Okay, so now we're going to look at doing a cross-section. To do a cross-section we're visualising what the shape of the land would be just straight from our topographic map. So if we have a look at this topographic map, which is of Perisher Valley, is the vicinity of Little Thredboe River.
Now, we could do a cross-section from Pendley Gap over to Bull Creek and we would be looking at how each of these contour lines, we would represent each of these contour lines onto our topographic cross section. Now that's what you need. to do as part of one of your exercises.
I'm not going to do it now because it would just take forever and it's not great using a big thick pen. So I've simplified it by using a pre-made diagram, like so. So here we have a simplified diagram showing some contour lines. So here we have a spot height of 476 metres. We've read off the map that the contour interval is 10 metres and we've got one other contour line marked with its elevation.
So just double checking that so it's 476. We're obviously going down the hill that would be 470, that would be 460, 450, 440. This one over here would be 430 because we know it goes down. We're looking at the whole landscape and double checking as we go along. long, they could go up again like this one.
470, 460, now that's 450, that must be 460, so we've got a bit of a flat area between two hills. Alright, so just make sure you understand your elevations and what each of the contour lines mean. It can get quite difficult, especially in mountainous areas, you need to be very careful. Okay, to do a cross-section you take another piece of piece of paper, any piece of paper with a flat edge. We're going to do our cross section from point A to point B over there.
We take our piece of paper, just makes it thankfully, and Wherever we intersect a contour line, we put a mark on our piece of paper. There's a mark there, a mark there, a mark there, a mark there, one there, one there, one there, one there and one there. We then need to make sure we know which of those contour lines are represented by those marks. So this one over here is 440, this one here is 450, you know that's 460, that's the same one so that's 460. we're going up that's 470 that's the same one that's 470 and we're coming down 60 50 460 450 and 440 okay so once we have done done that we can get rid of our map and we take another piece of paper or ideally what you would want to have is graph paper that works really well but we'll do our own graph This is just easier to see.
So we take our X axis along there and we make a Y axis. Now the scale along the along the bottom is going to be the scale of our map, which in this case, just made it up, but let's say it's 1 to 25,000. So that would be one centimetre equals what?
25,000 centimetres. Or one centimetre equals 250 metres, which is fine. That's the scale we're going to use as we go along across the landscape. But if we use the same scale for our y-axis as one centimetre equaling 250 metres, so we have one centimetre there.
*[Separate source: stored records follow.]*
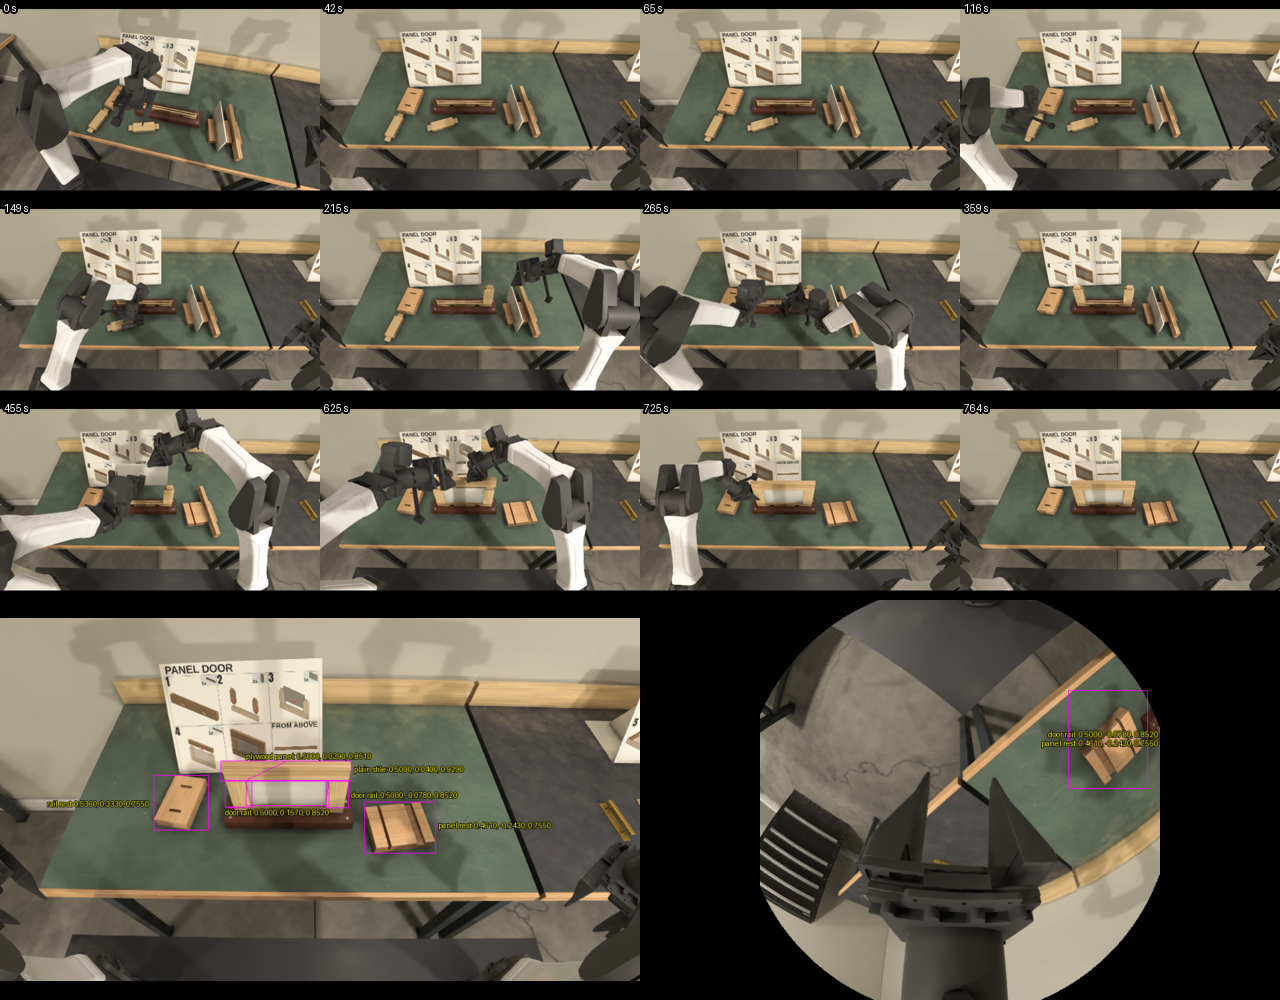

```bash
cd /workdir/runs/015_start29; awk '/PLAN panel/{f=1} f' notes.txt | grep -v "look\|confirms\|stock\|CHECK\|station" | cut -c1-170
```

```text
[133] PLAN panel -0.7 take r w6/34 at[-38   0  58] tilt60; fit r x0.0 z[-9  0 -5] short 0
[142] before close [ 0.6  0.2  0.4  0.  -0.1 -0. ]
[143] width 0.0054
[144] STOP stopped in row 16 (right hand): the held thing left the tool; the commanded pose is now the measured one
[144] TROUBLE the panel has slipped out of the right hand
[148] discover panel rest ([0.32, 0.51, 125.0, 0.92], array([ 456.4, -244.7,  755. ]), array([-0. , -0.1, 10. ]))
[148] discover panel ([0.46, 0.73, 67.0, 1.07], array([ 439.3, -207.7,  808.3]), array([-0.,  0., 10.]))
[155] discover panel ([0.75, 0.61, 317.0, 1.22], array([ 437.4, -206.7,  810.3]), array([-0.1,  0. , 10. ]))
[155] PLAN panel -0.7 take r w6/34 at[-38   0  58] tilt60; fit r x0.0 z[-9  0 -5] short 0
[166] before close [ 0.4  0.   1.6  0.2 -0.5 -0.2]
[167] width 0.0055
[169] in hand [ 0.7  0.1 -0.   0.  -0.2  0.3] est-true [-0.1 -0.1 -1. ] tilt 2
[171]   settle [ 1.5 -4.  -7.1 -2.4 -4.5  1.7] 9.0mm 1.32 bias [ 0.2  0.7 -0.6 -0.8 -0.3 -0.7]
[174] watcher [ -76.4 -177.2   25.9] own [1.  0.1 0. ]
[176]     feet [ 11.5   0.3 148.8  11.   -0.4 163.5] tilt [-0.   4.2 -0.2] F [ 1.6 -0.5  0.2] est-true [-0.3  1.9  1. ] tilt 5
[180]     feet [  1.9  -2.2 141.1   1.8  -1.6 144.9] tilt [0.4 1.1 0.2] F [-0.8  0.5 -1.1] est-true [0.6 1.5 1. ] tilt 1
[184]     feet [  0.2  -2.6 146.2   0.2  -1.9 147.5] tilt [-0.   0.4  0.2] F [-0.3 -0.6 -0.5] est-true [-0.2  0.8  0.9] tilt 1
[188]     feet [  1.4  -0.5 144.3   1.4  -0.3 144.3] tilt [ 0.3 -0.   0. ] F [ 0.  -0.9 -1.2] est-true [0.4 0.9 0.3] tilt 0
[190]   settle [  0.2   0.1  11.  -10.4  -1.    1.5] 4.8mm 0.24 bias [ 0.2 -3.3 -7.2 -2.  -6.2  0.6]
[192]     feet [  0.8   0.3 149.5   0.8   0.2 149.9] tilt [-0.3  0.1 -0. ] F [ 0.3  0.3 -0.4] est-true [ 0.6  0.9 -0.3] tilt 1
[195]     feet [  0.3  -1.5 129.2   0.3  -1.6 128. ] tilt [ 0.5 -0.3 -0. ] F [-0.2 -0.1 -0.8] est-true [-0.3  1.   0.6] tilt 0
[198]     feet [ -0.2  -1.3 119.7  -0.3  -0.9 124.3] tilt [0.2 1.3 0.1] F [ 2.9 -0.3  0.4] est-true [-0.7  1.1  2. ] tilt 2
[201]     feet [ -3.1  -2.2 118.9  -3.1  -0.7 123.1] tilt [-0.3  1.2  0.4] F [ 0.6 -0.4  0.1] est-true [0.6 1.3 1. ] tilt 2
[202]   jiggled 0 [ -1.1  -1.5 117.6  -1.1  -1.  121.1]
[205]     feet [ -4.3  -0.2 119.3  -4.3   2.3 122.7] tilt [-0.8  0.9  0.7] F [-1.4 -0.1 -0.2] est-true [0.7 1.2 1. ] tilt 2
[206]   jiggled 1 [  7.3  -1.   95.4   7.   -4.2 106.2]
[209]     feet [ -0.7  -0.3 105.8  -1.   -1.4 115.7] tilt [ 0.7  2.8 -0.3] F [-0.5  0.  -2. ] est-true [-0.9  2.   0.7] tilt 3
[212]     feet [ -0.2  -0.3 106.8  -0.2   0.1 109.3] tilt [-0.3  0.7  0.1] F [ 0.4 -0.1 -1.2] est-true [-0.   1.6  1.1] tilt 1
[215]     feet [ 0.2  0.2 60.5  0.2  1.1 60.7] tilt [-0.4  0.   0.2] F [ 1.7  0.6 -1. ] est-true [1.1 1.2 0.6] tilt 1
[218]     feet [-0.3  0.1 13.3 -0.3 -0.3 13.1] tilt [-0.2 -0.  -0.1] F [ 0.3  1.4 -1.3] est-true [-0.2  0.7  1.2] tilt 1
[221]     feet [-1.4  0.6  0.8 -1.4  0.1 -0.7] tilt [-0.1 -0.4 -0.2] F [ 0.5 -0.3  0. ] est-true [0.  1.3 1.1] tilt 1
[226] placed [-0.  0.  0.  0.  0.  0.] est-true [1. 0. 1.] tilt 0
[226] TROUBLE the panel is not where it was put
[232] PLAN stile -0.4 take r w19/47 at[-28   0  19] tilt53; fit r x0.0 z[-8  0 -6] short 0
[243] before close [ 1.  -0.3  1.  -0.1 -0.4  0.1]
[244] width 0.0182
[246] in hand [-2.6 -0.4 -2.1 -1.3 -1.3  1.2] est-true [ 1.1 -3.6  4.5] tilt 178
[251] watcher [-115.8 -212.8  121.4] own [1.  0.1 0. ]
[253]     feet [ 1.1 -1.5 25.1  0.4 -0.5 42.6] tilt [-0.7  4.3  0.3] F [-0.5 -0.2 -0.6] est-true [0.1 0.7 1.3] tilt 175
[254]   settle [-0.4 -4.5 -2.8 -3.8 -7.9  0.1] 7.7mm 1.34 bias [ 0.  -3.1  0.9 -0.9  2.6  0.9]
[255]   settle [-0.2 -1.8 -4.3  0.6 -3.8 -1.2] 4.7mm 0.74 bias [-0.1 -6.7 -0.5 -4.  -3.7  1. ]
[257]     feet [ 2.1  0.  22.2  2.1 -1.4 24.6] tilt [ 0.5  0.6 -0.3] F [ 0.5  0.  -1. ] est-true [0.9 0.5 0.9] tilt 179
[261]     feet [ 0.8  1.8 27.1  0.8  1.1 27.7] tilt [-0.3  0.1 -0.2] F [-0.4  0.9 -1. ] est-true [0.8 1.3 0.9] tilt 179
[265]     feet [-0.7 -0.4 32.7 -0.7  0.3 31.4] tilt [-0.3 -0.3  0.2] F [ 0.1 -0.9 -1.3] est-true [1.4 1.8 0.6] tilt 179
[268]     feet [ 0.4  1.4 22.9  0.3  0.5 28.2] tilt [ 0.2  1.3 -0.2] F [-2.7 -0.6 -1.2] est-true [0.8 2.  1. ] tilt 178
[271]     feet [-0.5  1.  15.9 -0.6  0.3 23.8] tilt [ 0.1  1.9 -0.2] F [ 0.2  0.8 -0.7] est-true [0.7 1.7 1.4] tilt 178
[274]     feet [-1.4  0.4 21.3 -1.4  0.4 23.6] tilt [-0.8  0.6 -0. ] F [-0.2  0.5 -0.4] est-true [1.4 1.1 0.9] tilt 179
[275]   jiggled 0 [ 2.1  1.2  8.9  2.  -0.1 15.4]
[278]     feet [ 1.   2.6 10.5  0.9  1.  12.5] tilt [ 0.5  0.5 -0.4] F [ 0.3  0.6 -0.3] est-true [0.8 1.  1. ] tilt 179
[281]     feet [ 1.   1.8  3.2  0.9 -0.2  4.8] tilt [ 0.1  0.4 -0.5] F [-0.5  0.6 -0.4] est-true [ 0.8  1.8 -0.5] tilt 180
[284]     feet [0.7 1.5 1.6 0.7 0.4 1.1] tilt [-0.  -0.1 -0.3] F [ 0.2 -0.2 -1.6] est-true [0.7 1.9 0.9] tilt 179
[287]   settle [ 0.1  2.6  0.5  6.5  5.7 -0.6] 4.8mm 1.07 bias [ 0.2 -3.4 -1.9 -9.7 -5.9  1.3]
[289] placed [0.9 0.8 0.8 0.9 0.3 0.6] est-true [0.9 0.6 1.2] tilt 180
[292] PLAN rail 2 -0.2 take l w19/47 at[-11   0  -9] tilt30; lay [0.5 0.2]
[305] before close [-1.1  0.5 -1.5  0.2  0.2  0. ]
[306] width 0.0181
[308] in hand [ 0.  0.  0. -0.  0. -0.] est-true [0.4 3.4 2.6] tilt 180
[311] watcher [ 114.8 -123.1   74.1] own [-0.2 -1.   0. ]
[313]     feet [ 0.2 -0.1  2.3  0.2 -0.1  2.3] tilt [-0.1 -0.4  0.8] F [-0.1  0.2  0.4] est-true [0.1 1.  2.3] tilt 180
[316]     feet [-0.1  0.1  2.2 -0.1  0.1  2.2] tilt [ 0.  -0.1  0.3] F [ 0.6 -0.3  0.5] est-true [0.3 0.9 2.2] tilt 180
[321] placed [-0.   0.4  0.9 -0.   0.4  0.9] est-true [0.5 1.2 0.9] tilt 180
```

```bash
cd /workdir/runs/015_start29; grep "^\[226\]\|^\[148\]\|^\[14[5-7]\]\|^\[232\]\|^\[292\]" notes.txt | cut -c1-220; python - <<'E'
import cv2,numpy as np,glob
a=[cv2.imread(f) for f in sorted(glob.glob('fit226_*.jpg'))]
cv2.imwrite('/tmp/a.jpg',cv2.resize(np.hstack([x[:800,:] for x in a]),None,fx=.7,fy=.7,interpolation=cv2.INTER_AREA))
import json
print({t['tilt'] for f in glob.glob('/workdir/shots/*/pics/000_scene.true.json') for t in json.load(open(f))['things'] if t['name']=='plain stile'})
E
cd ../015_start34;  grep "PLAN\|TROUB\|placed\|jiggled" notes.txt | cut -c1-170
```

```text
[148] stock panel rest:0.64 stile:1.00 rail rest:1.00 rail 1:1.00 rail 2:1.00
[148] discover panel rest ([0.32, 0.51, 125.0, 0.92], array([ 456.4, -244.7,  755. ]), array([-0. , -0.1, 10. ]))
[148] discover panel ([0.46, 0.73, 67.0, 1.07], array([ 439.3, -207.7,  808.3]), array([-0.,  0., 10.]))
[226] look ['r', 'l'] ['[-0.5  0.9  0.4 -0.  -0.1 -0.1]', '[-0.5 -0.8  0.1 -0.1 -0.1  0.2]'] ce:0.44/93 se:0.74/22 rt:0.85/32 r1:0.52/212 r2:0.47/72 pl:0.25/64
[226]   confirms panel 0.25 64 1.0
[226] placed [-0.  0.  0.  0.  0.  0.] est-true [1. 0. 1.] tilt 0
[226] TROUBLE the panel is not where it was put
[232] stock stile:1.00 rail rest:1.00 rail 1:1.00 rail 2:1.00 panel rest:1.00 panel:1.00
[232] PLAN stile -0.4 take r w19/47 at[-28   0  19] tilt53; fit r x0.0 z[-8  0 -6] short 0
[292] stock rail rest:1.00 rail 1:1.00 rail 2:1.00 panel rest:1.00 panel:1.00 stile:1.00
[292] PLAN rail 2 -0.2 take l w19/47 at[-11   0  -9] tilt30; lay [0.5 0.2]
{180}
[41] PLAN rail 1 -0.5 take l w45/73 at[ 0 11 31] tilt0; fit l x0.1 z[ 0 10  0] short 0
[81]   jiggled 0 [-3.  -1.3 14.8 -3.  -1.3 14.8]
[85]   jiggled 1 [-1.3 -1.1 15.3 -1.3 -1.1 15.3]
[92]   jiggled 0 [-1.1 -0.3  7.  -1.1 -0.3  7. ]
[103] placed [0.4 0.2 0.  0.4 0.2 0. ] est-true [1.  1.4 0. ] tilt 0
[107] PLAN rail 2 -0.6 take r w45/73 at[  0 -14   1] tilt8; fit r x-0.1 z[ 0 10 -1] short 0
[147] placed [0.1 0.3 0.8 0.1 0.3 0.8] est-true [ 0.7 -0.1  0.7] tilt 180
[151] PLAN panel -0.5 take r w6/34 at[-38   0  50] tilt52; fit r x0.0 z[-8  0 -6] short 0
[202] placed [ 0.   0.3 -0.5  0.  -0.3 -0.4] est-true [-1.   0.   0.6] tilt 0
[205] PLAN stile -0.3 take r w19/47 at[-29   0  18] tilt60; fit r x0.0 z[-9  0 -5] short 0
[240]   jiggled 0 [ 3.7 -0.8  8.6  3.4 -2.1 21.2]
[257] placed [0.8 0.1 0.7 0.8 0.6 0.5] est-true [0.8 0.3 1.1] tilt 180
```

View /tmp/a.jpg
Now if we said that was meters, the range of elevations of our topographic map only go from 470 to 440. So we would have a very flat representation of the elevation and wouldn't really show us ...very much. So we need to exaggerate the vertical scale. Now you can pick the vertical scale of whatever you like, trial and error, to try and get the best representation of the of the topography on your diagram.
Now I think you're asked to do a couple of different vertical exaggerations in the exercises but really what you should be doing if you're doing this to really see the elevations to try and work out which one suits your topography best perhaps a shallower one a smaller one where it's very hilly and a bigger one if it's flatter, just to exaggerate the topography. I'm going to use a vertical exaggeration of, I'm going to pick one, let's say a vertical exaggeration of 5. So it needs to be 5 times bigger, the vertical scale, than the horizontal scale. So if our horizontal scale is 1 to 25,000, what would be 5 times bigger?
Not 25,000 times 5. Remember? remember right back, you do it the other way, because you want a larger scale. So you would divide 25,000 by five, so it's one to 5,000, okay? So your vertical scale would be one to 5,000, that's a larger scale, and you've exaggerated it.
So in that case, with a vertical scale of one to 5,000, then that's one centimeter equals 50 meters. And that should work relatively well. Is it going to work well? One centimetre equals 50 metres. Let's have a look.
Let's mark on the map our scale. 2, 3, 4, 5, 6, 9, 10. So then this would be 50. 100, 200, 300, 400 and 500. And to plot our cross section, oops, it's not quite long enough, make sure you don't fall into that trap. You then plot on your topographic cross-section the elevation at each of your tick marks.
So here we have 440, so that would be there. Then we have 450, okay, at that tick mark. You can use a ruler. This is where graph paper comes in handy. Okay, so 450 is about there.
Move that along there. 460, just doing it by eye for the sake of speed. 460, then... 460, it's not quite right is it? Anyway, 470, 470, should have used graph paper, 460 and 450 and then we would draw a line to show our cross-section and quite honestly that's not a very good topographic cross-section because our vertical exaggeration wasn't chosen well.
To get that, to be able to see much more of the topography you would have to examine the topography. exaggerate that vertical scale even more. And I'll let you do that with your topographic map.
I think you get the idea of what's required. I don't need to do that again. All right, so vertical exaggeration is important to get that right. Okay.